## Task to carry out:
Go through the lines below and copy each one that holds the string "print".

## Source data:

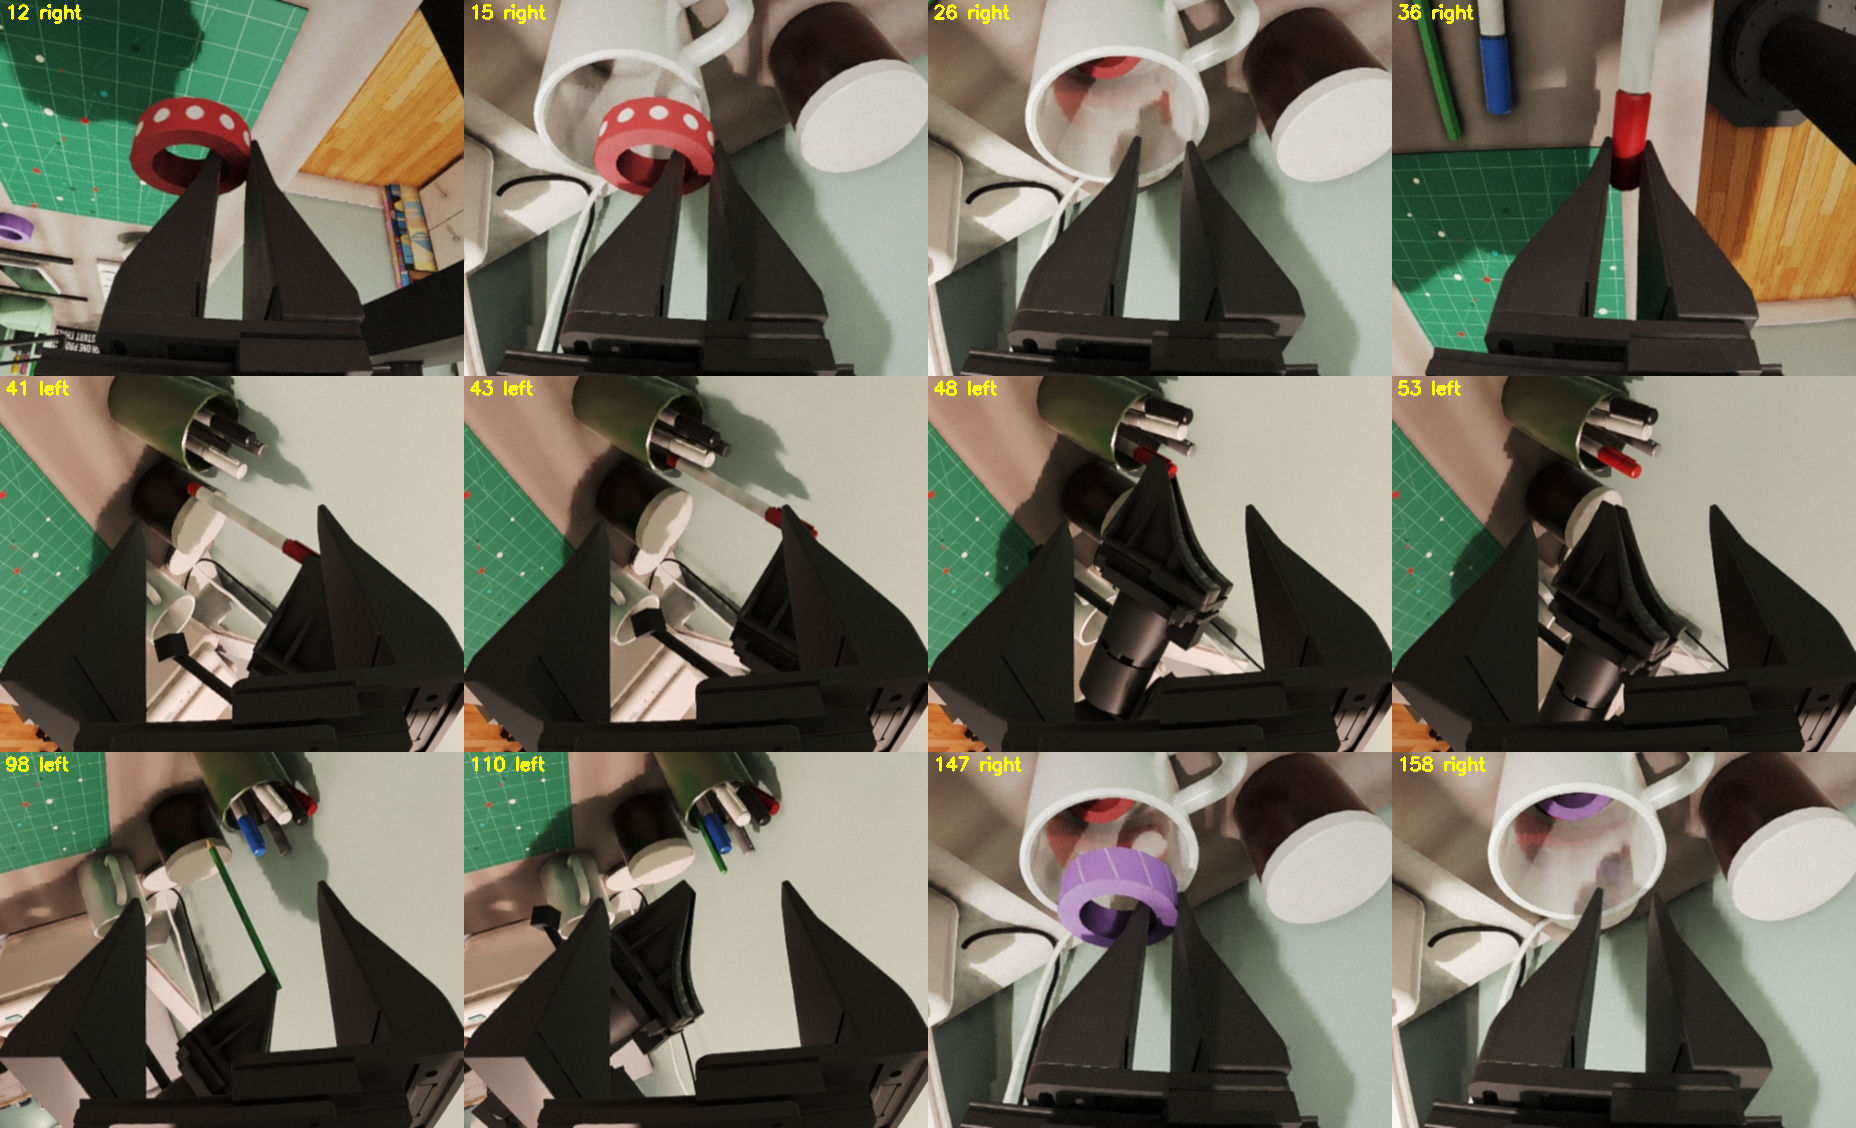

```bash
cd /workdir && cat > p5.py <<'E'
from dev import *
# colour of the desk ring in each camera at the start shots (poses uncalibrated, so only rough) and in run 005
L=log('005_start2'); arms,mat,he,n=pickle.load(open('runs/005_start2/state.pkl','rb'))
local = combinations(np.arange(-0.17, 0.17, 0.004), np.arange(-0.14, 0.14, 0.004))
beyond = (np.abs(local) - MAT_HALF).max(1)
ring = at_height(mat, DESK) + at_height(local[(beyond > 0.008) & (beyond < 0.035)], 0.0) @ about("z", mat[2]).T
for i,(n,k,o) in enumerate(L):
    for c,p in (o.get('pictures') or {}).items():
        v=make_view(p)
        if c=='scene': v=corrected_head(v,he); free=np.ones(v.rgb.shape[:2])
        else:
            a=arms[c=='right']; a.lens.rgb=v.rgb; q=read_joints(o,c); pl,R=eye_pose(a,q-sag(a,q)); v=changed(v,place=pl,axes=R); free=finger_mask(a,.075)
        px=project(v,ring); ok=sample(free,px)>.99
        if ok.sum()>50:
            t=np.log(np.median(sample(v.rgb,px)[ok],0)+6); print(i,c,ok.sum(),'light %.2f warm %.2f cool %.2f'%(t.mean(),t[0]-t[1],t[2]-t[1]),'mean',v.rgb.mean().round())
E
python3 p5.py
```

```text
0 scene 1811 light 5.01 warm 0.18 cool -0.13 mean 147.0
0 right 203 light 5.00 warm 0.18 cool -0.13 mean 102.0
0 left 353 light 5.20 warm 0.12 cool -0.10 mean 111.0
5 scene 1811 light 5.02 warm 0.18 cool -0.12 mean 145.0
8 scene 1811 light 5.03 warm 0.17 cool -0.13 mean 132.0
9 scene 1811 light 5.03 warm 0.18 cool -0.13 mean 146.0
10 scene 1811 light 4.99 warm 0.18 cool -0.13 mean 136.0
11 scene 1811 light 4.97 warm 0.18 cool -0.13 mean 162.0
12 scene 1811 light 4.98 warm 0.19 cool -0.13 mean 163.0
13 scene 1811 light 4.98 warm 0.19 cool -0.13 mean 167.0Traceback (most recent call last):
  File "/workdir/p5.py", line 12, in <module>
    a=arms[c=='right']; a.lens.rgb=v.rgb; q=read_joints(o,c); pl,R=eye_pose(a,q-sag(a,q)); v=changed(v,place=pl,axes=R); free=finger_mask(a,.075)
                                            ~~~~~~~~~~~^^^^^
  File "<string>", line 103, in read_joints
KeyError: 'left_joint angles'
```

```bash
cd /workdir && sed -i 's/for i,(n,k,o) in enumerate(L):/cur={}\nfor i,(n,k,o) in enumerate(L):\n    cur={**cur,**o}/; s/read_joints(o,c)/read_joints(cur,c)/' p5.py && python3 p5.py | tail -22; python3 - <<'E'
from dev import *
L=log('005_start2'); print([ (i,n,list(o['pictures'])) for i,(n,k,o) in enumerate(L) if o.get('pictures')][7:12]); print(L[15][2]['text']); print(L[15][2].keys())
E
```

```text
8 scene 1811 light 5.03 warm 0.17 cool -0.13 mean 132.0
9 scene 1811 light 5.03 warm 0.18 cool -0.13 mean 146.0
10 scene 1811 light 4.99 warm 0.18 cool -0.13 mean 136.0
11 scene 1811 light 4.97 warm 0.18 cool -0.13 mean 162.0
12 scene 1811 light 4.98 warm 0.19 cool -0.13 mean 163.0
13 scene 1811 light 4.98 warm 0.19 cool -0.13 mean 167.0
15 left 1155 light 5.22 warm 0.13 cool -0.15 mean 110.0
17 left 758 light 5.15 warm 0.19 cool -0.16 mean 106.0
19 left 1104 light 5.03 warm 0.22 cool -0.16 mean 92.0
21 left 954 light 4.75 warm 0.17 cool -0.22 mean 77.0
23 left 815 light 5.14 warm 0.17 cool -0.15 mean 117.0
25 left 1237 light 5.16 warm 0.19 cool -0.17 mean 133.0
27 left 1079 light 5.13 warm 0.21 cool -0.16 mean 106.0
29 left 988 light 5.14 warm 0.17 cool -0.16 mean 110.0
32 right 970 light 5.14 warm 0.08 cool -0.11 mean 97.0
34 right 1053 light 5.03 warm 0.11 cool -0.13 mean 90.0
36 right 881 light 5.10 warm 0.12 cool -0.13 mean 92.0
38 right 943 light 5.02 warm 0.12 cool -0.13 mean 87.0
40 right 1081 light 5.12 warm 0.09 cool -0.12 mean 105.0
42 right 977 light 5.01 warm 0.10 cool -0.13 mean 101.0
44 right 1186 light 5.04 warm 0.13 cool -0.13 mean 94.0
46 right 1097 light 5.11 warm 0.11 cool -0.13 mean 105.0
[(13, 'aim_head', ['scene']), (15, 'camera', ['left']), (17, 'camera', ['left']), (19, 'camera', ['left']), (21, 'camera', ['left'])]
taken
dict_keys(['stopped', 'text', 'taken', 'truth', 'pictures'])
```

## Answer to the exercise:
            t=np.log(np.median(sample(v.rgb,px)[ok],0)+6); print(i,c,ok.sum(),'light %.2f warm %.2f cool %.2f'%(t.mean(),t[0]-t[1],t[2]-t[1]),'mean',v.rgb.mean().round())
L=log('005_start2'); print([ (i,n,list(o['pictures'])) for i,(n,k,o) in enumerate(L) if o.get('pictures')][7:12]); print(L[15][2]['text']); print(L[15][2].keys())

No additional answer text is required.